Measure for Measure

William Shakespeare
Royal Shakespeare Company
The Lyric, Theatre Royal Plymouth

Lucy Phelps as Isabella and Sandy Grierson as Angelo Credit: Helen Maybanks

A perennial problem play with, one might think, little bearing on a modern society enjoying sexual freedom and equality, but #MeToo resonates.

Director Gregory Doran resets the difficult tale of sin and subjugation of women, power, corruption and double standards to 1900 Vienna where sumptuous ballroom and whirling waltz are purely the glossy veneer on a rotten state.

With morals crumbling and the city in strife under his watch, the Duke (Anthony Bryne) hands over the mess to his cold fish deputy and, for reasons forever unfathomable, lurks about in disguise to watch what happens, meddle and inflict pain and double-bluff somewhat callously. Hmm.

Meanwhile, Sandy Grierson’s slurkily pious Angelo reveals a steely determination, spiked cilice garter and lust for more than power as he tackles society’s seedy underbelly, unleashing the full weight of the law upon pimps, lechers and fornicators.

But “with what judgment ye judge, ye shall be judged: and with what measure ye mete, it shall be measured to you again” comes home to bite him in the tightly clenched proverbial as he condemns to death one Claudio (James Cooney) whose betrothed is shortly to birth evidence of their moral turpitude.

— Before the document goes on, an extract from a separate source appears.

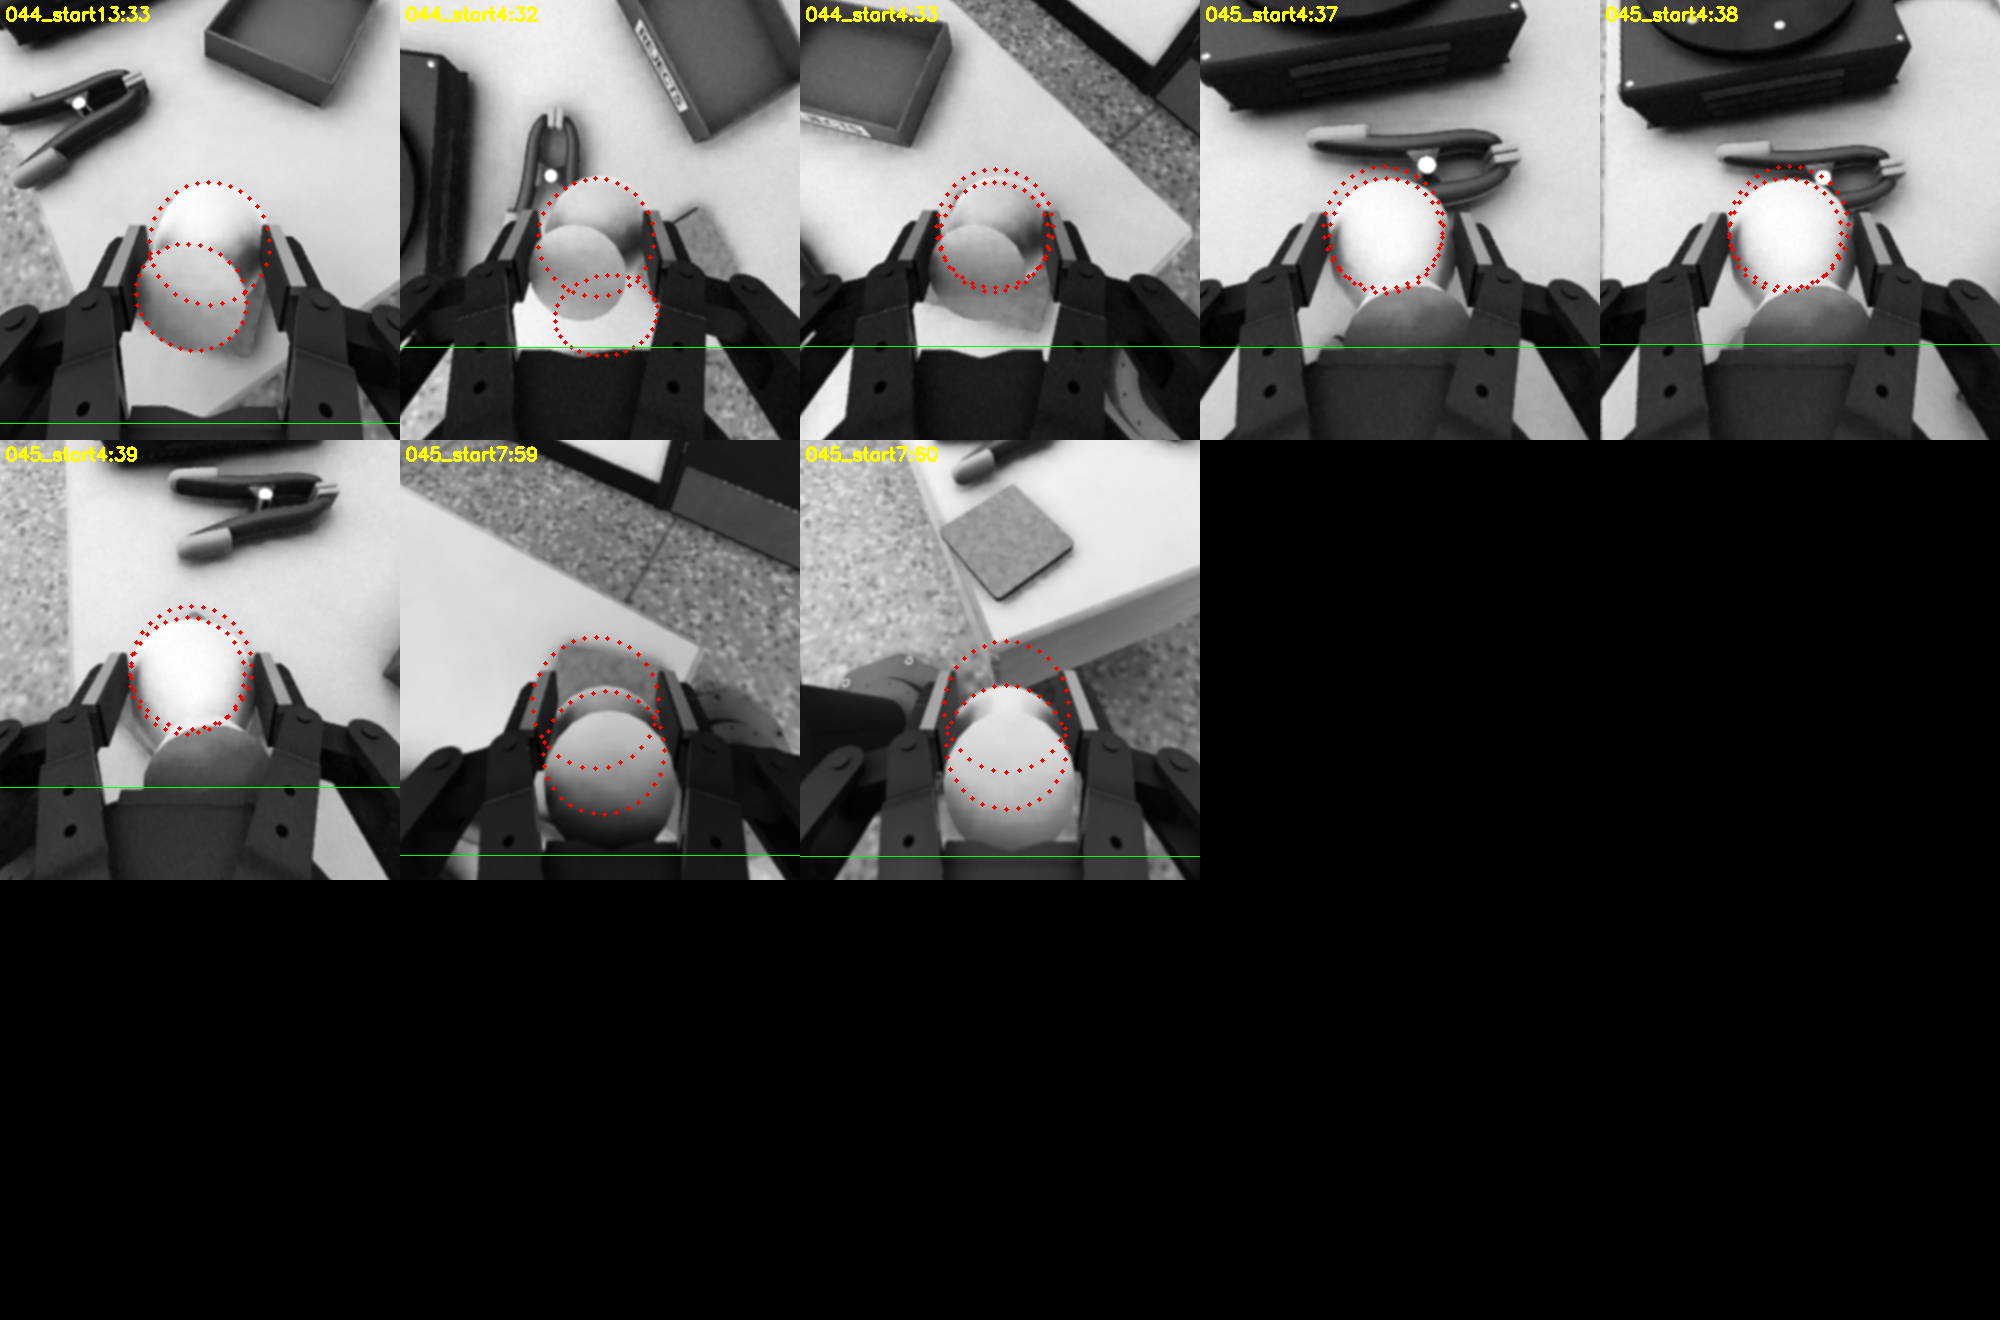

Sometimes labelled a comedy, slapstick bawdy scenes, a fabulously foppish and louche Lucio (Joseph Arkley), garrulous Pompey (David Ajao), tour de force madame Mistress Overdone (Graeme Brookes), malaprop Elbow (Michael Patrick) and farting gaolbird Barnadine (Brookes again) add colour and pace to the otherwise drear unfolding of Angelo’s foul offer.

But as dismal and bleak as the bargaining for the life of a brother and the vile price of reprieve may be, the strength of the production lies in the interaction between the emotionally repressed protagonists. Grierson makes believable the about-turn of the icy, aloof pretender while Lucy Phelps as novice Isabella convincingly embodies the struggle between the profane and the sacred, with no voice or credibility in a society where women are subjugated (even when women sit in high places—hence, presumably, the motivation for the gender swap of Escalus) and whose allegations will not be believed.

Phelps’s Isabella hints of past outrage, repressed history and her final reaction speaks volumes for women seen as possessions for whom marriage and wealth is expected to be the ultimate goal, even when the proposer is 'not that way inclined'.

Stephen Brimson Lewis’s sets are towering façades with projected scenes to move the action or mirrored screens speaking of constant voyeurism while Simon Spencer’s lighting throws much of the stage into shadow reflecting the Bard’s difficult tale of shade and light.